For experts who work in ZFC, it is common knowledge that one cannot in general define a countable intersection/union of proper classes. However, in my work as a ring theorist I intersect infinite collections of proper classes all the time.
Here is a simple example. Let a ring $R$ be called $n$-Dedekind-finite if $ab=1\implies ba=1$ for $a,b\in \mathbb{M}_n(R)$ (the $n\times n$ matrix ring over $R$). A ring $R$ is said to be stably finite if it is $n$-Dedekind-finite for every integer $n\geq 1$. The class of stably finite rings is the intersection (over positive integers $n$) of the classes of $n$-Dedekind-finite rings.
So my question is a straightforward one. What principle makes it okay for me to intersect classes in this manner?
Phrased a little differently my question is the following. Suppose we have an $\mathbb{N}$-indexed collection of sentences $S_n$ in the first-order language of rings. Why is it valid (in my day-to-day work) to form the class of rings satisfying $\land_{n\in \mathbb{N}}S_n$, even though the corresponding class doesn't necessarily exist if each $S_n$ is a sentence in the language of ZFC?
[Part of my motivation for this question is the idea that much of "normal mathematics" can be done in ZFC. That's how I've viewed my own work. I'm happy to think of my rings living in $V$, subject to all the constraints of ZFC. (In some cases I might go further, by invoking the existence of universes or the continuum hypothesis, but that is not the norm.) But I'm unsure how to justify my use of infinite Boolean operations on proper classes. Especially since, in some cases, my conditions on the rings are conditions on sets, from the language of ZFC!]
Another way to think about all of this:
Looking at the (currently three) answers to this question, it appears that people took my question to be asking about definability rather than existence. Under that interpretation of my question the answers are spot on, and I appreciate what they are saying.

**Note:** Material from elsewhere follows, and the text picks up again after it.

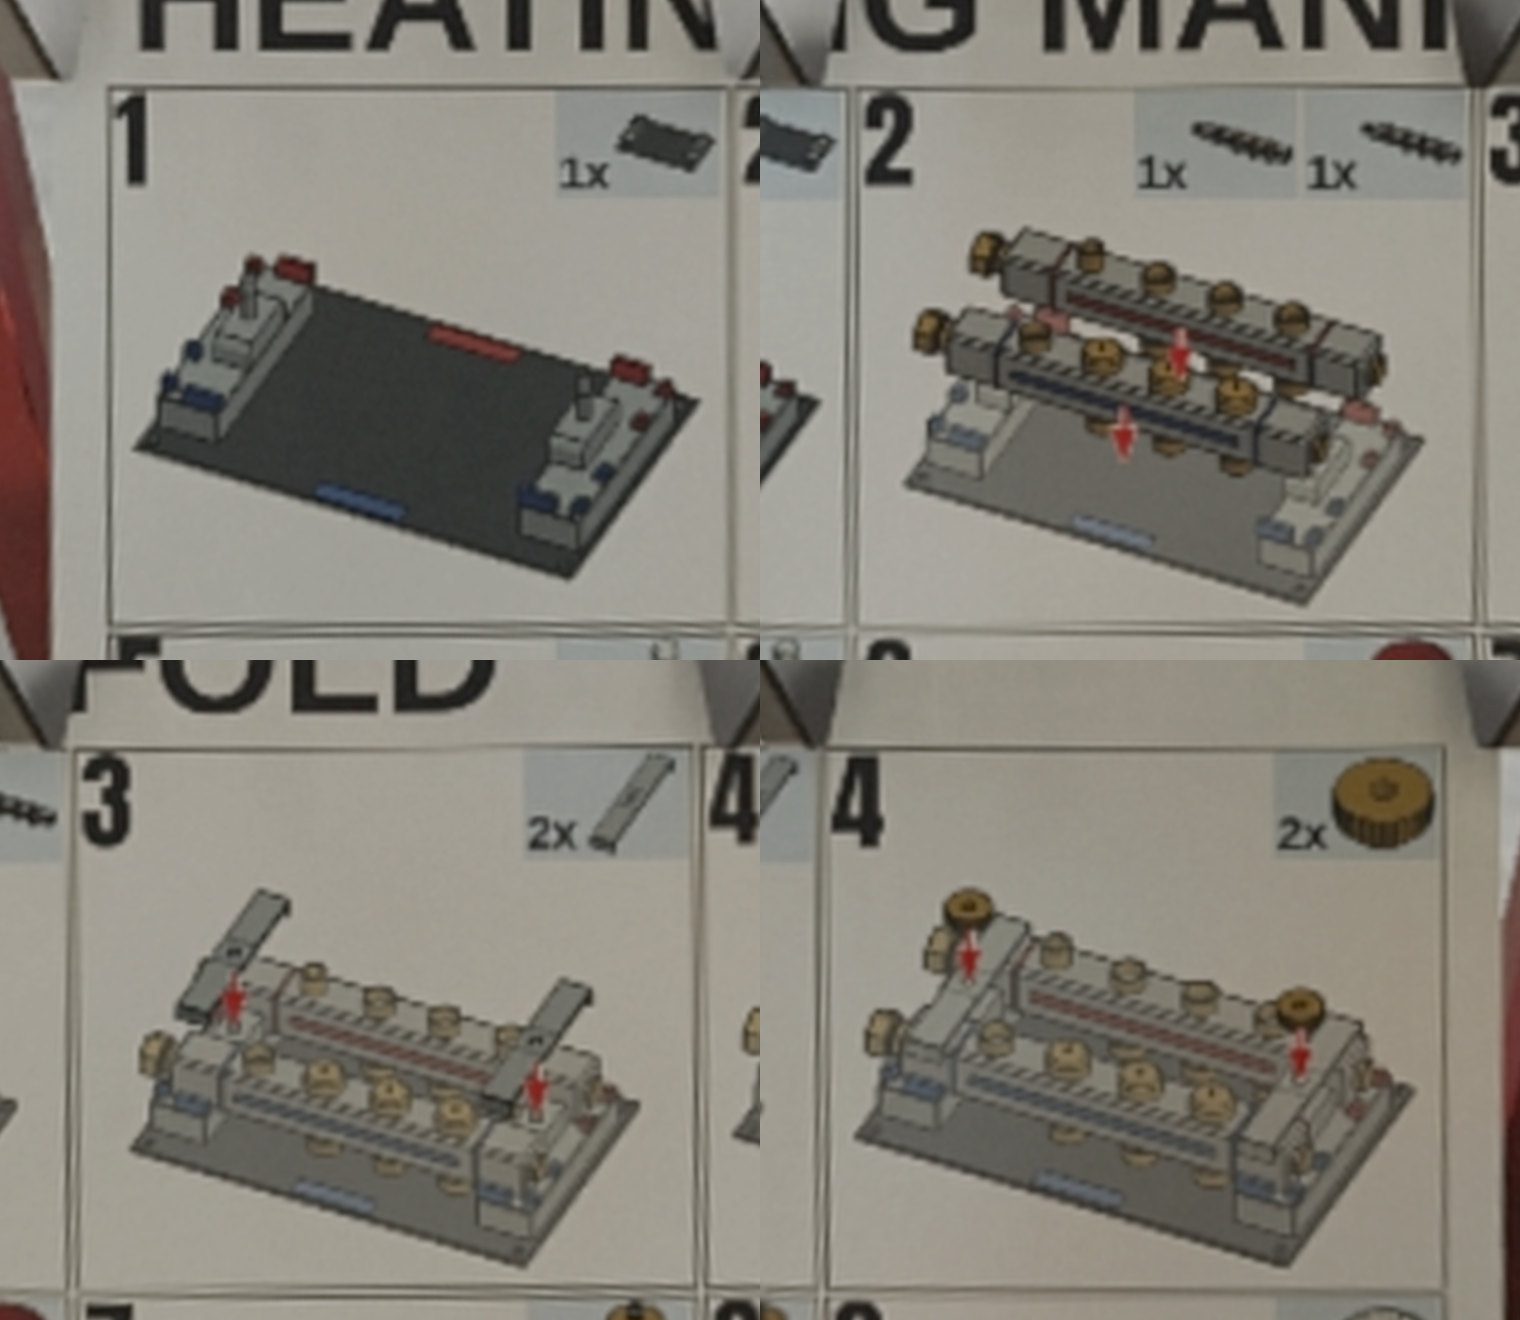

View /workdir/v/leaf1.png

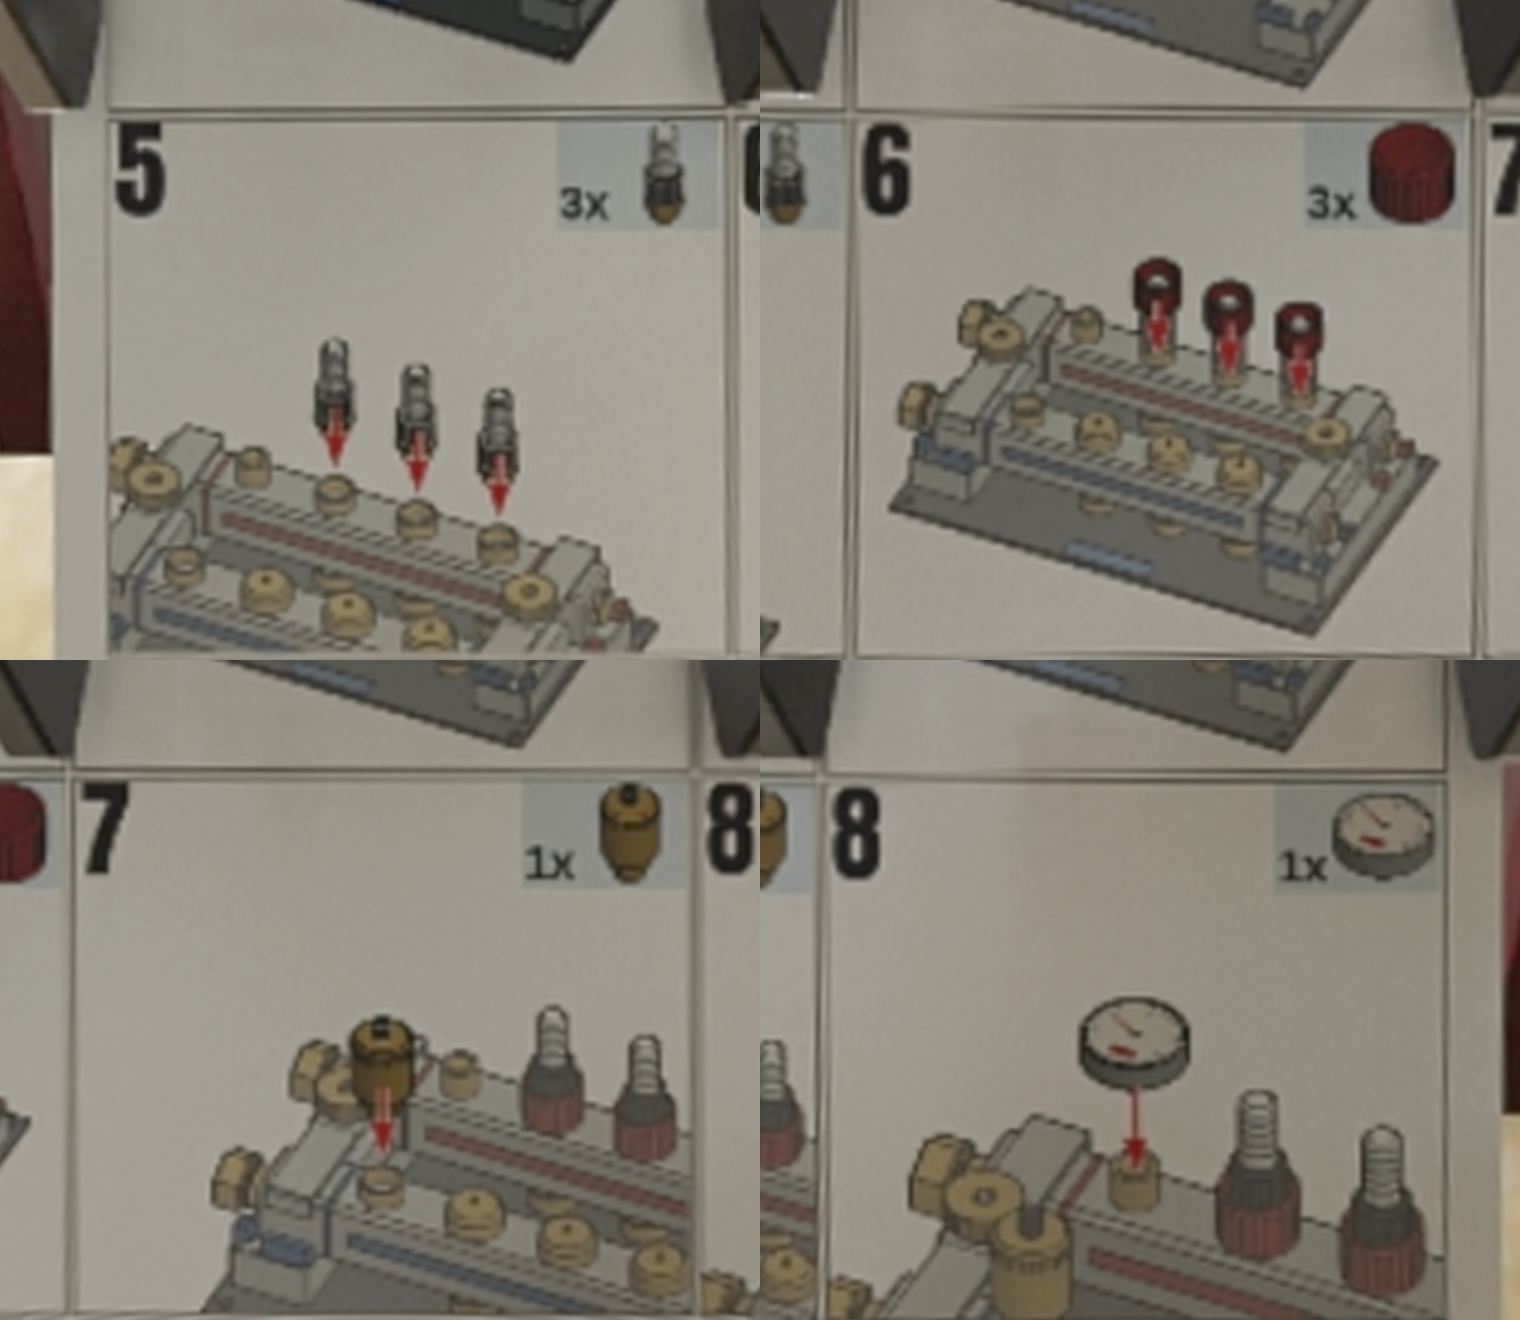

Moreover, those three answers helped me realize that my question was more along the lines of the MathOverflow question "The set of Godel numbers of true sentences" as interpreted by Andreas Blass, from a Platonistic viewpoint, about existence rather than definability. So, I suppose that the answer I was looking for was something like:
Pace, you were wrong to say that the intersection "doesn't necessarily exist". It exists as a subcollection $S$ of the Platonistic universe $V$. You just cannot prove (or even properly state) in ZFC the fact that the class $S$ equals the intersection you are looking at. The "principle that makes it okay for [you] to intersect classes in this manner" is your personal Platonistic view of the universe of true sets, not any sort of logical principle that can be stated in a first-order way.
Any additional thoughts people have on this are welcome.
Best Answer
You will have to come up with trickier examples.
There is a formula $\phi(R, n)$ of ZFC with parameters $R$ and $n$ whose meaning is "$R$ is an $n$-Dedekind finite ring". One might think that $n$ is a "meta-level" number, i.e., a number which is "outside" of set theory. That is not how ordinary mathematics works. We take set theory as the ambient universe in which everything happens. The natural way of reading the definition you gave is that it all happens inside set theory, and that $n$ denotes an element of a certain set $\mathbb{N}$. If one were to play tricks with logic, one could of course consider a situation in which $n$ is a meta-level number outside of set theory, but that is not how mathematics is done. Only logicians do such things.
The class of all stably finite rings is simply $\{R \mid \forall n \geq 1 \,.\, \phi(R, n)\}$. In other words, the imagined intersection of a countable collection of classes is not needed at all, because $$\bigcap_{n \geq 1} \{R \mid \phi(R, n)\} = \{R \mid \forall n \geq 1 \,.\, \phi(R, n)\}.$$ The point is that the property of being $n$-Dedekind finite is uniform in $n$ and so a single formula $\phi(n, R)$ works. The situation would be different if you proposed an infinite sequence of classes $$C_1, C_2, C_3, \ldots$$ indexed by meta-level natural numbers, where each $C_i$ is defined by some formula $\psi_i$, so that $C_i = \{x \mid \psi_i(x)\}$. Furthermore, it would have to be the case that the formulas $\psi_i$ are non-uniform, i.e., there is no single formula $\Psi$ such that $\psi_i(x) \Leftrightarrow \Psi(\overline{i},x)$. Here $i$ is a meta-level numbers and $\overline{i}$ is the element of the set $\mathbb{N}$ which corresponds to it, i.e., the $i$-fold application of successor to the element $0$. This sort of thing never happens in "ordinary" mathematics, but it happens in logic precisely because in logic we do study meta-level properties of set theory.
Lastly, let me mention that there are conservative extensions of ZFC in which classes are part of the theory proper, for example the Von Neumann-Bernays-Gödel set theory. Such theories make handling of classes quite a bit easier, so perhaps we should switch over to them, lest we get entangled in technicalities concerning meta-level and object-level numbers.